The generating rule for both of these sequences is basically identical, except A094331 uses $\lt$ and A075357 uses $\le$. This made me curious whether both sequences are actually identical (and I'm not the first; David Wasserman commented the same thing when he was adding more terms to A075357.) For the purposes of the OEIS, the sequences are technically different, because A094331(1) = 1 and A075357(1) = 0 (i.e. for $n=1$ and $k=0$, $\frac{(n+k)!}{n!} = n!$.)
In approaching this problem, I first tried computational brute forcing. For values of $n$ from 2 to 1000000, $n \ne k$. However, this approach is obviously limited. Since my ability in number theory is very weak, I was wondering if anyone with a greater knowledge of number theory may be able provide a definitive answer to this question.
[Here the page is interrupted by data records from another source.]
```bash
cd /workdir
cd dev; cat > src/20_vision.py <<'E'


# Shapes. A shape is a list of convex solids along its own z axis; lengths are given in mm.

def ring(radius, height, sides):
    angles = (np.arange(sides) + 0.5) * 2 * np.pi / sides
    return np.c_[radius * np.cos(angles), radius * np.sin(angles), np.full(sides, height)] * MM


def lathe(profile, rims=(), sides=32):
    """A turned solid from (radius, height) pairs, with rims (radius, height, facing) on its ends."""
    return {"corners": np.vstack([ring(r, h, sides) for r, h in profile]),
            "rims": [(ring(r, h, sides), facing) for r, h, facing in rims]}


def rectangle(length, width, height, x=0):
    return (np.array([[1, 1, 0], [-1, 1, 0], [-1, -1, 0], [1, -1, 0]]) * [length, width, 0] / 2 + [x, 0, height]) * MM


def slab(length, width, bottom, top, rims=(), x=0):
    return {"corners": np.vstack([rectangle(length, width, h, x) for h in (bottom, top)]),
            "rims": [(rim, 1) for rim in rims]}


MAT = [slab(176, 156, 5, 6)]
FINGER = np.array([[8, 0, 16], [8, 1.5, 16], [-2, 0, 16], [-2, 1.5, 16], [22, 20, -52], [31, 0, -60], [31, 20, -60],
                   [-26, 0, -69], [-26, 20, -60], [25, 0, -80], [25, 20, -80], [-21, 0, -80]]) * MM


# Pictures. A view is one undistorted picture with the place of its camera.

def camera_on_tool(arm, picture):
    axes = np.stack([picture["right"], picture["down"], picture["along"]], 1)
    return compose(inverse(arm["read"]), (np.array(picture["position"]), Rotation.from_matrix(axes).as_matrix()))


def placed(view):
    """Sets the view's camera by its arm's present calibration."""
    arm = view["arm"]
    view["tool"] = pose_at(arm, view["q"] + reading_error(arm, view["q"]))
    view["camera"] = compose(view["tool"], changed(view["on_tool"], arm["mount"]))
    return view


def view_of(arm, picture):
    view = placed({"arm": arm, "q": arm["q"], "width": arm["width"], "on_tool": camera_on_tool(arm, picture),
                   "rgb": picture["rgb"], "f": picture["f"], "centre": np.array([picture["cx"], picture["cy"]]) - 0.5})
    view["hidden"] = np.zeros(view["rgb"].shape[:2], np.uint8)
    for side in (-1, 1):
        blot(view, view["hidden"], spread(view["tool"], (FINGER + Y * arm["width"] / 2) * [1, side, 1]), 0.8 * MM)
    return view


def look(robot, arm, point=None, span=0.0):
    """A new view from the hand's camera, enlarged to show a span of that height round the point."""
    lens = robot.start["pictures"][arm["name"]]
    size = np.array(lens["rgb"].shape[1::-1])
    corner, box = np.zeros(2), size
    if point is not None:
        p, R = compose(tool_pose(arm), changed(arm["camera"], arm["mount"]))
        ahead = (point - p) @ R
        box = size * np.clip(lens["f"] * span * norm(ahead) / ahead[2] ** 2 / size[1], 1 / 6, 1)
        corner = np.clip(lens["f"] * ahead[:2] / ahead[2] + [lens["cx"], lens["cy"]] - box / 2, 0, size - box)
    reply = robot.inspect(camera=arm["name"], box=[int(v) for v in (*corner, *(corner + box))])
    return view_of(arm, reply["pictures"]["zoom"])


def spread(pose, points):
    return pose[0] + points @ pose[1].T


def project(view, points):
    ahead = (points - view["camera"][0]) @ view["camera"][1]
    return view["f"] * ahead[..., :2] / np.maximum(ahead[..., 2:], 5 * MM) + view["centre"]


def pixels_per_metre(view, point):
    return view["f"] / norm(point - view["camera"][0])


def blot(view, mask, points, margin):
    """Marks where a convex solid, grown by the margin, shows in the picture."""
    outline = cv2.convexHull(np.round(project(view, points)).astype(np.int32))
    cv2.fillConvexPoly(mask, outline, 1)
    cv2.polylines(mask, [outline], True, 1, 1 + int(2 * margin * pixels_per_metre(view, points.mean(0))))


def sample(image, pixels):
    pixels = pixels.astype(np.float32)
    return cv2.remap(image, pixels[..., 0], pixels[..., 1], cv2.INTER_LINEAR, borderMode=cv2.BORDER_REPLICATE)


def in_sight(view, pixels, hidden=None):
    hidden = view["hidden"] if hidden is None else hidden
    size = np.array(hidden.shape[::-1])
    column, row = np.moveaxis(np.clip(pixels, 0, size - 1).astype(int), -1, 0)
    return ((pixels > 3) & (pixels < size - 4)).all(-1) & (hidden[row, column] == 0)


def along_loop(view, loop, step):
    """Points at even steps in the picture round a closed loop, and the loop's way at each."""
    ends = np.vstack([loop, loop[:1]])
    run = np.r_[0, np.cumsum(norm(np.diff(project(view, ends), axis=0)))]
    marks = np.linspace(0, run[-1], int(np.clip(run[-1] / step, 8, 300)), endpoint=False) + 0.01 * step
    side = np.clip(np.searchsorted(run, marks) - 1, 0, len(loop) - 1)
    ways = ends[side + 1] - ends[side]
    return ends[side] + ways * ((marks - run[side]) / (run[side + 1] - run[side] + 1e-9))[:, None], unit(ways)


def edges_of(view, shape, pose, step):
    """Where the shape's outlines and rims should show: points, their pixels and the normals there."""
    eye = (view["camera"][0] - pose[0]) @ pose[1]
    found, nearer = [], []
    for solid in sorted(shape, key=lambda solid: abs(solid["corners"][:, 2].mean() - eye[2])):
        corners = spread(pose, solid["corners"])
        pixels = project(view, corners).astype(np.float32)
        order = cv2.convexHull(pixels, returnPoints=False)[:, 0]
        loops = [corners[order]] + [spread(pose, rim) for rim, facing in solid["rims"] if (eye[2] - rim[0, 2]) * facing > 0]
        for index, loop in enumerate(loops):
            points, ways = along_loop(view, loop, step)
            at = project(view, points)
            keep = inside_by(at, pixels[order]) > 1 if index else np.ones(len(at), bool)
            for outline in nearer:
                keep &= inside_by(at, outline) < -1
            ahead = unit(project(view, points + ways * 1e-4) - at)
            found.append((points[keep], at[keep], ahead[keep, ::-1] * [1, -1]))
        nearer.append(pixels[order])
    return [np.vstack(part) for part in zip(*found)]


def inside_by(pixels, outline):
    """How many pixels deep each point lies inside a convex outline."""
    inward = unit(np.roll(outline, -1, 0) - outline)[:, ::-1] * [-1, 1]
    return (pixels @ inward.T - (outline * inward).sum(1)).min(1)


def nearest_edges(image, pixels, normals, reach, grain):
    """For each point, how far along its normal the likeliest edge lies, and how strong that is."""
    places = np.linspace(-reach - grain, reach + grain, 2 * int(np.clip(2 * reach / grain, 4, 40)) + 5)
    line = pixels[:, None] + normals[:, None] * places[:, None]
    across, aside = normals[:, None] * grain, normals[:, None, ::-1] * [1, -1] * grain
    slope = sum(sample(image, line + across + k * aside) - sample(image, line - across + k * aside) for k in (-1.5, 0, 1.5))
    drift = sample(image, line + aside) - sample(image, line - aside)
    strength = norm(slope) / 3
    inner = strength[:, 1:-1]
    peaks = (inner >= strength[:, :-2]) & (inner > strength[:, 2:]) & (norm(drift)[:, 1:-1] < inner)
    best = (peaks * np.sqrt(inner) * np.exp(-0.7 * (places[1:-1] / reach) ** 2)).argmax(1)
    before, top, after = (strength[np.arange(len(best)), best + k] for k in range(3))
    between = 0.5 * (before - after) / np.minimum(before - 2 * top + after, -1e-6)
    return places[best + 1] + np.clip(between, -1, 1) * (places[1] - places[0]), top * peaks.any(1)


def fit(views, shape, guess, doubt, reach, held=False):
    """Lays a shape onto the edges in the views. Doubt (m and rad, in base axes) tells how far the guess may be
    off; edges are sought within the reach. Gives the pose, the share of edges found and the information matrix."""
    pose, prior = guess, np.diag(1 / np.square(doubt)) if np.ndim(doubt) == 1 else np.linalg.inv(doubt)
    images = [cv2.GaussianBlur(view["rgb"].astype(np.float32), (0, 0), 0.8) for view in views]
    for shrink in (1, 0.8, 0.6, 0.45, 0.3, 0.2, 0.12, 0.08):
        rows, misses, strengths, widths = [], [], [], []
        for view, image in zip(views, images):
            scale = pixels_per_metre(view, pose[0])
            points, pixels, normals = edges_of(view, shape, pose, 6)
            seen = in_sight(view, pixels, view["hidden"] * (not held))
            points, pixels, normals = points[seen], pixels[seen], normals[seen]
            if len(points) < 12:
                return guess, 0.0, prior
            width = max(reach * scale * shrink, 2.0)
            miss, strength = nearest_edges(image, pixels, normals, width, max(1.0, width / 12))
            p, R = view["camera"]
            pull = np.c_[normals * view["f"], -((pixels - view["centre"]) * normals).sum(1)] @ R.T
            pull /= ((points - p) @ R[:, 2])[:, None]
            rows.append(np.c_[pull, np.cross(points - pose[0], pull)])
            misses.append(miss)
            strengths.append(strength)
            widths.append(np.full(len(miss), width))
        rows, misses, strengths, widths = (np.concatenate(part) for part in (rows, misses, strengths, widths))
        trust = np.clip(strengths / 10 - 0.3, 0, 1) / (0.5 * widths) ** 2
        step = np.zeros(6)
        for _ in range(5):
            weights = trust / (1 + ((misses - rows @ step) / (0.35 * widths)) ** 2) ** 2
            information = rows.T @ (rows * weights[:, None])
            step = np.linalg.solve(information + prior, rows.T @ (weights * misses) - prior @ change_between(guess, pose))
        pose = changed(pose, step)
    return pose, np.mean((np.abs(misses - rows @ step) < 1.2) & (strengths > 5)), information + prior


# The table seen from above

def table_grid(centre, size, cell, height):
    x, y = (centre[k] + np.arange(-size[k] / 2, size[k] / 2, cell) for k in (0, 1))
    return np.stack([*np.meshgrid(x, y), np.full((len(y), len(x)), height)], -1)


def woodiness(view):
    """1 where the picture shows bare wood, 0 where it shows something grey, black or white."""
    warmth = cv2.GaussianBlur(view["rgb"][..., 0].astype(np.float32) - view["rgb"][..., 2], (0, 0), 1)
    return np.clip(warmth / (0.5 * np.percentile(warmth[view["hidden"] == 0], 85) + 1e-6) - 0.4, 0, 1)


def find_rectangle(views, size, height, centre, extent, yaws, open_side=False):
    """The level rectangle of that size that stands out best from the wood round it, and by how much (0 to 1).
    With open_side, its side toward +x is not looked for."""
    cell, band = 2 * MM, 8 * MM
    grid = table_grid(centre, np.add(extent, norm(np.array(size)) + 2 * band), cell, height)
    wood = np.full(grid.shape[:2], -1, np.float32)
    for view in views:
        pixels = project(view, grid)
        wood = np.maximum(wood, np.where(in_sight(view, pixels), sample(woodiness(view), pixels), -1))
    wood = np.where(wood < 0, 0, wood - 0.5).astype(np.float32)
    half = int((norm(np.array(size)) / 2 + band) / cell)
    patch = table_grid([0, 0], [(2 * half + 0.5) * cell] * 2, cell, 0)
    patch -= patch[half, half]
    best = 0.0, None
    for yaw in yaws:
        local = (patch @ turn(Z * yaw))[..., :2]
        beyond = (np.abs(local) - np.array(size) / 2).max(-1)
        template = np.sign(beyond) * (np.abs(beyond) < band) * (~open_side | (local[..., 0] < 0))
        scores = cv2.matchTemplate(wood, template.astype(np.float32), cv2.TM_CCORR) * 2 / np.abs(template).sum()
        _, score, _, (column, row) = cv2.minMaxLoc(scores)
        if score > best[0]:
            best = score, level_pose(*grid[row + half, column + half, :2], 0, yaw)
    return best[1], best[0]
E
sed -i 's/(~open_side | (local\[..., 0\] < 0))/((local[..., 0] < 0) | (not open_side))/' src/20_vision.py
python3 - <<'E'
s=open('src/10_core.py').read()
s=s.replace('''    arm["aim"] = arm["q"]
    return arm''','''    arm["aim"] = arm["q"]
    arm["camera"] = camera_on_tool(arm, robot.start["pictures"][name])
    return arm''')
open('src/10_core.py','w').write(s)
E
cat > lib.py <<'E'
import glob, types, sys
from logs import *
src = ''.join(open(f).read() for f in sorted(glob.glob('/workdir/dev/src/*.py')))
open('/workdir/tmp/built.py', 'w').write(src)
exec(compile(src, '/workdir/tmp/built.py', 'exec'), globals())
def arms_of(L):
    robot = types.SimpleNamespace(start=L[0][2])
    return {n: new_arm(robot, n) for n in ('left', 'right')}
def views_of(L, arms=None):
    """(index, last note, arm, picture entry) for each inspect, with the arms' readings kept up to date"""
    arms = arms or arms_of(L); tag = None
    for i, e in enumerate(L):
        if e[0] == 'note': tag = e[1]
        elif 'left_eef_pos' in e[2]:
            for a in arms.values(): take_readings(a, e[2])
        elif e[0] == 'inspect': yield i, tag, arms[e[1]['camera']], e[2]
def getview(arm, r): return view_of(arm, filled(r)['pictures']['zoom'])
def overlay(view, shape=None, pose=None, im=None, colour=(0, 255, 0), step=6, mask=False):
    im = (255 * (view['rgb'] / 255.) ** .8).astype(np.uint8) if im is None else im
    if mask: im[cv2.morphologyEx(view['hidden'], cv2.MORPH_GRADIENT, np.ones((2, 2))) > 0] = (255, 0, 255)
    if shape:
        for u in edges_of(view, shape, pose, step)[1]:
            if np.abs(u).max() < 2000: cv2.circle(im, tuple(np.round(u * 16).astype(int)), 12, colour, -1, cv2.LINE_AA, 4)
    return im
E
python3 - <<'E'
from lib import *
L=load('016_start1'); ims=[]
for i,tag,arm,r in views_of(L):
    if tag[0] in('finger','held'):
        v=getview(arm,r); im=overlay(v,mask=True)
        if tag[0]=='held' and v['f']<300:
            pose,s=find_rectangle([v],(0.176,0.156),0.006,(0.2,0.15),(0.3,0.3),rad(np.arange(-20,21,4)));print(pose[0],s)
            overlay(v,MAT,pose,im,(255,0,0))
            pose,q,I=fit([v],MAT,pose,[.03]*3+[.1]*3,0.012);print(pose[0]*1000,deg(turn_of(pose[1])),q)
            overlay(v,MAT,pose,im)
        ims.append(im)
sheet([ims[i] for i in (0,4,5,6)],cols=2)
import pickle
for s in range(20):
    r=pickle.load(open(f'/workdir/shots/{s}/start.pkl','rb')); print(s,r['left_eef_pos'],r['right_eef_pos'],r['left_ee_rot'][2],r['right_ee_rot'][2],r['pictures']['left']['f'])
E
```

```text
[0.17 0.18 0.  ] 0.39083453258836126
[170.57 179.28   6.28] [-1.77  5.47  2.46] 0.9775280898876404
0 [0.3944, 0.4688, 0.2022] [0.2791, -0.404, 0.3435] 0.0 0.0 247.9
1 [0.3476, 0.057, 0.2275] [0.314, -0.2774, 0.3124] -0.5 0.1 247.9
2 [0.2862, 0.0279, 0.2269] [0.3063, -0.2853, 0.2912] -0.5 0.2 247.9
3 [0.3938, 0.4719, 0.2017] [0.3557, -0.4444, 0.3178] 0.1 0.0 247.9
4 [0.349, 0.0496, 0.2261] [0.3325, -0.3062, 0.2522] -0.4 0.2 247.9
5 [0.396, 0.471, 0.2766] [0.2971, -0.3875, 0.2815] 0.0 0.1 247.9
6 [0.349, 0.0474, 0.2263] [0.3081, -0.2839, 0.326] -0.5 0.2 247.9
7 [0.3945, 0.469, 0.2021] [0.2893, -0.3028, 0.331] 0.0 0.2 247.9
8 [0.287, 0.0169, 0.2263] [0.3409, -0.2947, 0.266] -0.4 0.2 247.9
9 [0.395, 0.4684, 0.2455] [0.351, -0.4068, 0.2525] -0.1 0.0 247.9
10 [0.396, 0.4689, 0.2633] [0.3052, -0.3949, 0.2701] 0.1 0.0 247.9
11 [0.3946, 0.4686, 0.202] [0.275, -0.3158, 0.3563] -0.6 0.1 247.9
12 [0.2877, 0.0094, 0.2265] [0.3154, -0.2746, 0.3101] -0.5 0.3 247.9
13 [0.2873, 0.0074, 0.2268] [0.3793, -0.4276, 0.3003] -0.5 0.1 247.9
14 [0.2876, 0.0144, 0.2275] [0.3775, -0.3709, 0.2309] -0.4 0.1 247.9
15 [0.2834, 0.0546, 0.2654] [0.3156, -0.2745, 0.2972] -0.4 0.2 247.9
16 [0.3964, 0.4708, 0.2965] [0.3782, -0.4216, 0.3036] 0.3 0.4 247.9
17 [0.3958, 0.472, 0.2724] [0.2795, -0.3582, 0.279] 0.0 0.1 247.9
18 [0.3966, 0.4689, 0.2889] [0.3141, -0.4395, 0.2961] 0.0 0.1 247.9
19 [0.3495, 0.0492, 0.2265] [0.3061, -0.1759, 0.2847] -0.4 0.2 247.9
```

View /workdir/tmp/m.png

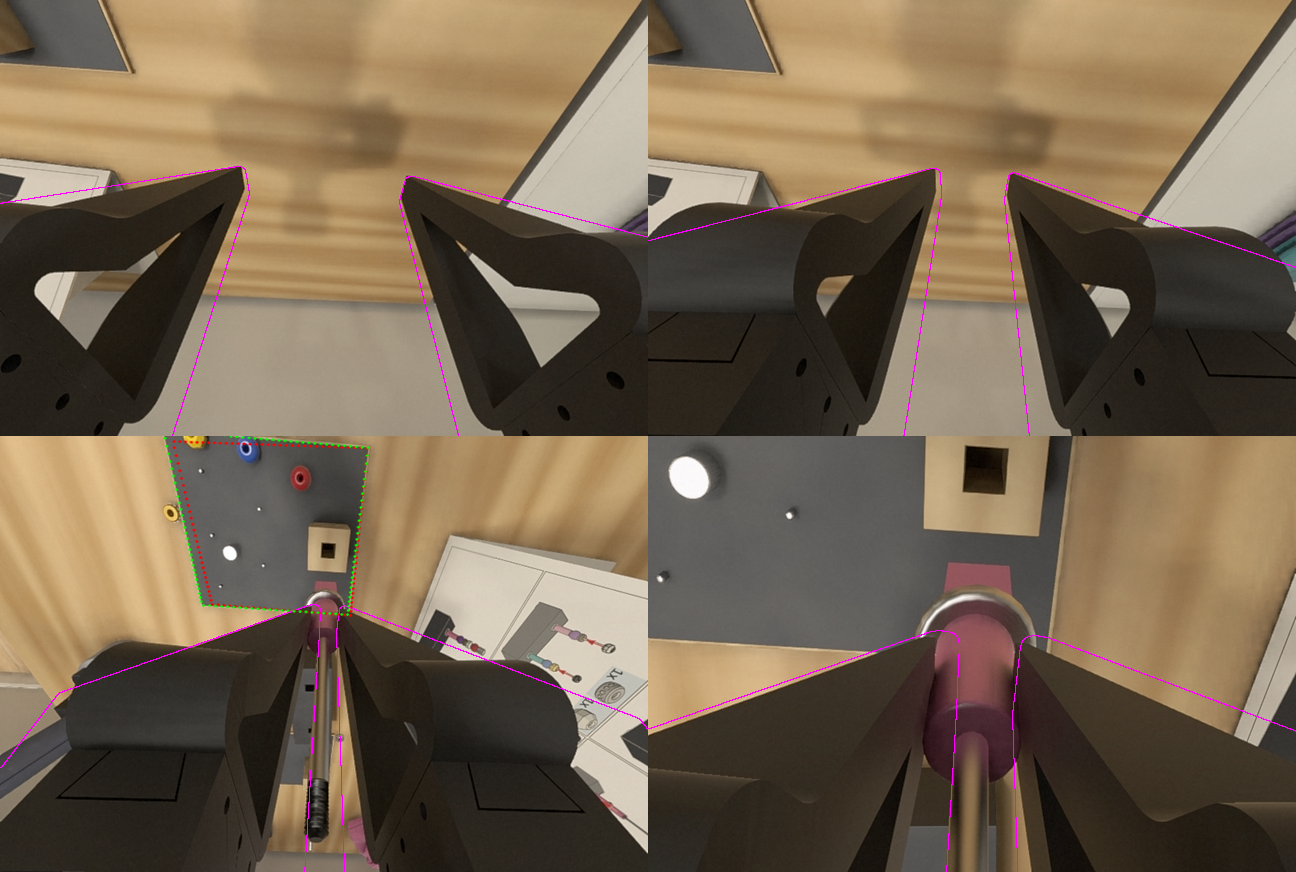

 A: By a theorem of Chebyshev, there exists for any integer $n > 1$ a prime $p$ with $n < p < 2n$. Hence $(2n)!$ and $(2n+1)$! are not perfect squares, since they're divisible by $p$ but not $p^2$. It follows that $(n+k)!/n! \not = n!$ for any integers $n, k > 0$.
A: The only cases where those two sequences would differ would be when $n! = \frac {(n+k)!}{n!}$ or $(n+k)! = (n!)^2$ and that is the only time you can have $n! \le \frac {(n+k)!}{n!}$ and $n! < \frac {(n+k)!}{n!}$ not both be true or not both be false.
anomaly's answer explains why that can never for $n > 1$.  
I just want to add that if $n = 1$ then this is $(k+1)! = 1$ which is true only if $k =0$.
Hence the sequences do differ at $n=1$.  The first term of A075357  is $0$ while the term of A094331 is $1$.  Otherwise the sequences are identical.  But they do differ and $n=1$
So for A075357 you want the least $k$ so that $1! < \frac {(1+k)!}{1!}$ and that is $1! = \frac {1!}{1!}$ and $1! < \frac {2!}{1!}$ and that is when  $1+ k = 2$ or $k =1$.  But of A094331 you want the least $k$ so that $1! \le \frac {(1+k)!}{1!}$ and because $1! = \frac {1!}{1!}$ that is $1+k =1$ or $k = 0$.
As for any other $n > 1$ we have $\frac {(n+k)!}{n!}\ne n!$ we have $n! \le \frac {(n+k)!}{n!} \iff n! < \frac {(n+k)!}{n!}$ and the sequences are equal.
A: With the exception of $N=1$, $N!$ is never a square. This is because, by Bertrand's Postulate, there is always a prime between $N$ and $\lfloor N/2\rfloor$ (to be precise, a prime $p$ satisfying $\lfloor N/2\rfloor\lt p\le N$), and such a prime can only divide $N!$ once. So if we take $N=n+k$ with positive integers $n$ and $k$, we have $N\gt1$ and so $N!=(n+k)!$ is not a square.  In particular, it cannot be the case that $(n+k)!=(n!)^2$. Thus it is never the case that $(n+k)!/n!=n!$.
It might be of interest to see if there is a proof that $N!$ is never the square of a factorial that doesn't rely on Bertrand's Postulate.